Defendant’s remaining challenge concerns the order of restitution imposed by the court as part of his sentence. Until 1983, a court could order restitution only as a condition of probation. See 18 U.S.C. § 3651 (repealed). By means of the Victim and Witness Protection Act of 1982 (VWPA), 18 U.S.C. §§ 3663-64, which took effect January 1, 1983, Congress broadened the law “by authorizing an order of restitution independent of a condition of probation, thereby permitting its use in conjunction with imprisonment, fine, suspended sentence, or other sentence imposed by the court.” S.Rep.
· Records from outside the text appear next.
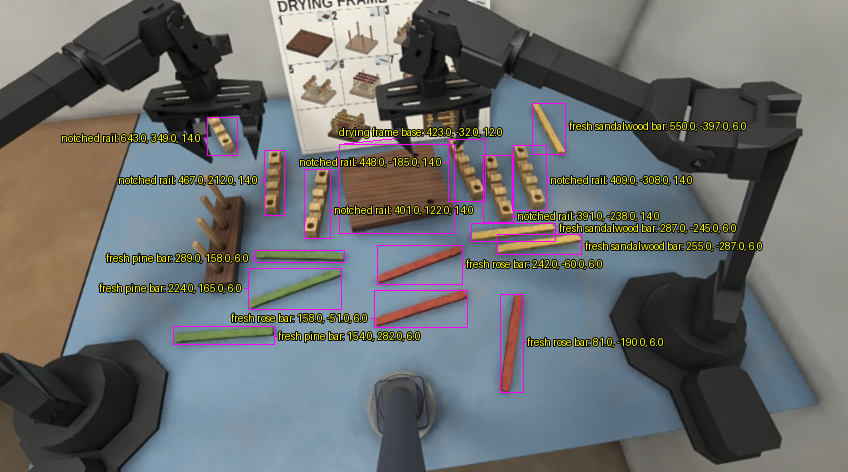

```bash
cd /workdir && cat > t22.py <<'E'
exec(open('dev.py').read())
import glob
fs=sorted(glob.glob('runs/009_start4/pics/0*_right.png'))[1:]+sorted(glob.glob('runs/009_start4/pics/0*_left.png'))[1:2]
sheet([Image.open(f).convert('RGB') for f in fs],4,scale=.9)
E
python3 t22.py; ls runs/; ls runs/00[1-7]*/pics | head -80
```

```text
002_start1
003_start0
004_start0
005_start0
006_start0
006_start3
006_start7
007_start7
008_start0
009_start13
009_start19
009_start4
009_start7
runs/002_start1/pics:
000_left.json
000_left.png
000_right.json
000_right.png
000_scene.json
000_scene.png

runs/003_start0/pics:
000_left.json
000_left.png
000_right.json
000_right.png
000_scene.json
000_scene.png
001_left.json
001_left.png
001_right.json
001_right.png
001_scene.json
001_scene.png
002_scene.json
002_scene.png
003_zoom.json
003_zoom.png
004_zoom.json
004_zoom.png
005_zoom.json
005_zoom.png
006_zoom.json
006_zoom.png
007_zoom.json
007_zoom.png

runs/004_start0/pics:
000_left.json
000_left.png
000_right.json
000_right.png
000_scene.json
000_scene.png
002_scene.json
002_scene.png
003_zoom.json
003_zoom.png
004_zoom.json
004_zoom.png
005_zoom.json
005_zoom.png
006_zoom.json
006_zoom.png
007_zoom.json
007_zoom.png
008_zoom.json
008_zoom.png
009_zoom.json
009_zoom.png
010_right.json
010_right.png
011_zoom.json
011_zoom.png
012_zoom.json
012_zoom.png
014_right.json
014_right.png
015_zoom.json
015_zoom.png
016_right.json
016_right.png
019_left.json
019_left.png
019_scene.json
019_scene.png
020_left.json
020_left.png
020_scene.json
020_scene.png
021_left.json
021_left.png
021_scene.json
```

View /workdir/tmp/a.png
No. 532, 97th Cong., 2d Sess. 32 (1982), reprinted in 1982 U.S.Code Cong. & Admin.News 2515, 2538. The district court here not only imposed a prison term and fine, but also ordered defendant under the VWPA to make restitution to the city of Brockton in the amount of $38,707. Defendant now argues that reliance on the VWPA was improper. He points out that all but one of the predicate acts set forth in the RICO counts (including all of the bribery allegations) preceded the statute’s effective date. And he asserts that the one exception — the final predicate involving obstruction of justice — caused no monetary loss. Applying the VWPA under these circumstances, he claims, violates both the Ex Post Facto clause and the statute itself. Assuming they are properly before us, 2 we find these arguments unpersuasive.

We first observe that both of defendant’s RICO offenses continued well past January 1, 1983. 3 His substantive racketeering activity, as manifested by the predicate acts, continued until at least 1986. See, e.g., United States v. Moscony, 927 F.2d 742, 755 (3d Cir.) (predicate acts of obstruction of justice, “being designed to cover up the illegal affairs of the enterprise, were part and parcel of [the] racketeering activity”), cert. denied, — U.S. -, 111 S.Ct. 2812, 115 L.Ed.2d 984 (1991). And his conspiracy to engage in racketeering activity lasted at least through the date of the indictment. See, e.g., United States v. Torres Lopez, 851 F.2d 520, 525 (1st Cir.1988) (“a RICO conspiracy ... continues as long as its purposes have neither been abandoned nor accomplished”), cer t. denied, 489 U.S. 1021, 109 S.Ct. 1144, 103 L.Ed.2d 204 (1989). Both crimes therefore involved “continuing offenses,” see Moscony, 927 F.2d at 754 (substantive RICO “is a continuing offense *5 directly analogous to the crime of conspiracy”) (quotation omitted), which commenced prior to, but persisted beyond, the VWPA’s effective date.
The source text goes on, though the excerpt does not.